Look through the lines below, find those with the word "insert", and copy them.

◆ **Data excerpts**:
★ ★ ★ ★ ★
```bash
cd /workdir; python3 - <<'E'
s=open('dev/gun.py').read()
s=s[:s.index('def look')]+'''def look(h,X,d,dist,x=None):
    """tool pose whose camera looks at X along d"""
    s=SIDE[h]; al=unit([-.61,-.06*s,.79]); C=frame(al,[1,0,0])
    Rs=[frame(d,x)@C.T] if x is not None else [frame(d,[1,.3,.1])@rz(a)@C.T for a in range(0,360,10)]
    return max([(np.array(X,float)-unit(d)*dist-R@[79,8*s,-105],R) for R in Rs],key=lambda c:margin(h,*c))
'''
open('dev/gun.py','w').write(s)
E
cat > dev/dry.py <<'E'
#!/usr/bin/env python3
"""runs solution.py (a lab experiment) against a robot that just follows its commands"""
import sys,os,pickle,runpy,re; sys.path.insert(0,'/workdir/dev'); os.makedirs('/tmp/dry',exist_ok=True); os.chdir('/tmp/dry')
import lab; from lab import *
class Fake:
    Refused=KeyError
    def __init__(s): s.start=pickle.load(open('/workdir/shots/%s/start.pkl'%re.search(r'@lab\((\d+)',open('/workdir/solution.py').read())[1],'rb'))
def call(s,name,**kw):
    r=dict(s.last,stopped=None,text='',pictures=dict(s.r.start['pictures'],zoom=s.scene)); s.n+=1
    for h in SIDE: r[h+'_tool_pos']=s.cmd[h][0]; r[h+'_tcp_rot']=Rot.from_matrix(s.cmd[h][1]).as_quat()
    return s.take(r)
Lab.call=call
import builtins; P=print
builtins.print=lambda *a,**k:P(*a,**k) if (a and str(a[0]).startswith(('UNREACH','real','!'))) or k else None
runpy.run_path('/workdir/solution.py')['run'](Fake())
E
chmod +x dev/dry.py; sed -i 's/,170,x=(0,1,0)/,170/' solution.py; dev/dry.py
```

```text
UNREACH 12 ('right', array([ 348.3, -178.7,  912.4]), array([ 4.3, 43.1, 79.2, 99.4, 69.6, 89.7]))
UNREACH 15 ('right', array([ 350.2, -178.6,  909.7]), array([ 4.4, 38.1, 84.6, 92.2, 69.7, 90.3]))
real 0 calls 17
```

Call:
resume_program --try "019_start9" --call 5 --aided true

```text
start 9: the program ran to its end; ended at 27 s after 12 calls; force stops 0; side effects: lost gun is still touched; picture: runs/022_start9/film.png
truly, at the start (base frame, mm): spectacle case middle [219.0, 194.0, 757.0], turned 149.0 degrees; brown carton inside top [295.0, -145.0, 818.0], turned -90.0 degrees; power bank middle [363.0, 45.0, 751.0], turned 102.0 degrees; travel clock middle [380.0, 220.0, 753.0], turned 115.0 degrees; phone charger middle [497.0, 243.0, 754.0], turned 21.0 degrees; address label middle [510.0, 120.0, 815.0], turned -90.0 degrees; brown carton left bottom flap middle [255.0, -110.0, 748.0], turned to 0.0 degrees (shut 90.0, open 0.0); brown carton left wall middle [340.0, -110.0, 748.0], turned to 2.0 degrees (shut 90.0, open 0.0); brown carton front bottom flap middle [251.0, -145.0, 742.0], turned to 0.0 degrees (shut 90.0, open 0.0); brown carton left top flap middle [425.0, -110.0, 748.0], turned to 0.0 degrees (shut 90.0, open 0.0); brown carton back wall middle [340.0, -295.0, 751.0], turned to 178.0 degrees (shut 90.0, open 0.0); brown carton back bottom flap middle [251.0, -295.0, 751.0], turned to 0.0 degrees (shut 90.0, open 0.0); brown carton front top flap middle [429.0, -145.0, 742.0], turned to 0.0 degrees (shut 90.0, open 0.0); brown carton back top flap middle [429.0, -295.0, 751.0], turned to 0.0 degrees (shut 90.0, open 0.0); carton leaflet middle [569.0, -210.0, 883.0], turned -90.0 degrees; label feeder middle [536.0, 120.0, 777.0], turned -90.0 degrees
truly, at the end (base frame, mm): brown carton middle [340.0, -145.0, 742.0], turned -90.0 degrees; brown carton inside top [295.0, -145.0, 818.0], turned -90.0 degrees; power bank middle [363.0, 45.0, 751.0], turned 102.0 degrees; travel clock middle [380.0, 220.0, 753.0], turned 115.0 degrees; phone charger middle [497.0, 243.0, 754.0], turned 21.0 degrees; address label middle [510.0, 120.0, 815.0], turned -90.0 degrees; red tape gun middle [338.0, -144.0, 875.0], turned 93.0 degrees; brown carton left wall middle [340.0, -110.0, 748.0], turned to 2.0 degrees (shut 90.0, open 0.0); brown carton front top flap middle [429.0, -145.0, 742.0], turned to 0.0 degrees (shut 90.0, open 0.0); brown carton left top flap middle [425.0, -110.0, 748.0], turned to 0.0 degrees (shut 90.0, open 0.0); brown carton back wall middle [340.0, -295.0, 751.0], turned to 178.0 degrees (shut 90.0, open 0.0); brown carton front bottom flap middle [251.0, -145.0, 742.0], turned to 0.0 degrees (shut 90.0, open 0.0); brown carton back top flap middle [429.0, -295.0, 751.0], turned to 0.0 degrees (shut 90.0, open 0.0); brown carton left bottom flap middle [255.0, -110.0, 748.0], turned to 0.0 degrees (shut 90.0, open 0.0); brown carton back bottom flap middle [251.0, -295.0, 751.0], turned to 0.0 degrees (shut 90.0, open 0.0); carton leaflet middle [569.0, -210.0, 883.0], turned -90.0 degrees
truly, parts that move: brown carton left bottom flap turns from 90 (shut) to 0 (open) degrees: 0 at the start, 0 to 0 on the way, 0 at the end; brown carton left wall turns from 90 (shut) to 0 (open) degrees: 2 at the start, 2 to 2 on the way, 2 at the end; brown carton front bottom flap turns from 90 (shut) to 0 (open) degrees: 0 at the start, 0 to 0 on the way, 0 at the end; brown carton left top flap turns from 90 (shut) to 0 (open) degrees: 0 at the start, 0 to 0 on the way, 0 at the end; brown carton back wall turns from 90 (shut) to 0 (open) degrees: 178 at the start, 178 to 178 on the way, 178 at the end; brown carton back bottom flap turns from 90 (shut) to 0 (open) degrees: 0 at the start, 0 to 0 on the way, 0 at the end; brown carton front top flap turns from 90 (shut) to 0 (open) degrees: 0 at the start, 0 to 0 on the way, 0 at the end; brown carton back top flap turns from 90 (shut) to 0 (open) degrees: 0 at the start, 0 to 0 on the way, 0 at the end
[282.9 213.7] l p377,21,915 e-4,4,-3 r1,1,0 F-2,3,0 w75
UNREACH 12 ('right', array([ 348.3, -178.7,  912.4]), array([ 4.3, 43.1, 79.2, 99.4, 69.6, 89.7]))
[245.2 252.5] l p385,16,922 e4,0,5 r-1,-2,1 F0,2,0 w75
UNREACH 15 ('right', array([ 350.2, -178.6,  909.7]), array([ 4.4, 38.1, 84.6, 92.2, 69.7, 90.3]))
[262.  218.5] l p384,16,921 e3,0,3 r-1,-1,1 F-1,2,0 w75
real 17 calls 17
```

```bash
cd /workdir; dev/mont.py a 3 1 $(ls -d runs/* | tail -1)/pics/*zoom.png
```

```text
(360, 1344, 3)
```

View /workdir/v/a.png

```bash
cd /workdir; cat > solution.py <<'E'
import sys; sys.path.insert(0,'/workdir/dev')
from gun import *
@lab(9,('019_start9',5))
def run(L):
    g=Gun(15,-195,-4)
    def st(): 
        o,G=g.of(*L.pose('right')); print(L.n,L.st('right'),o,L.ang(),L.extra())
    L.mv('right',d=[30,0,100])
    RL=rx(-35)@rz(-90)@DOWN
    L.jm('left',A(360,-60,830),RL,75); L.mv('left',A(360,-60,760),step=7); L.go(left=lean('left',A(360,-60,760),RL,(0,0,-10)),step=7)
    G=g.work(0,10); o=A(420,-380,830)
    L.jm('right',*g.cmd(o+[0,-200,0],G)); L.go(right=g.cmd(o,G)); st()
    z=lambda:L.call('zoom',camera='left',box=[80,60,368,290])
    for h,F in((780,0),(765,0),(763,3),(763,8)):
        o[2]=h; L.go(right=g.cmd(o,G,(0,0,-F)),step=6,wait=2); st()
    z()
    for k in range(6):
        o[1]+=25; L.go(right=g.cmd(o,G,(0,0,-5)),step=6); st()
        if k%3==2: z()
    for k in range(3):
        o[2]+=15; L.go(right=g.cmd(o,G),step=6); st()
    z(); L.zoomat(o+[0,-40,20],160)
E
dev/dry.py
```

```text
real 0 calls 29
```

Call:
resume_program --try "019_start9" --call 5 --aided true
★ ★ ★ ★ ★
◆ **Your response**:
import sys,os,pickle,runpy,re; sys.path.insert(0,'/workdir/dev'); os.makedirs('/tmp/dry',exist_ok=True); os.chdir('/tmp/dry')
import sys; sys.path.insert(0,'/workdir/dev')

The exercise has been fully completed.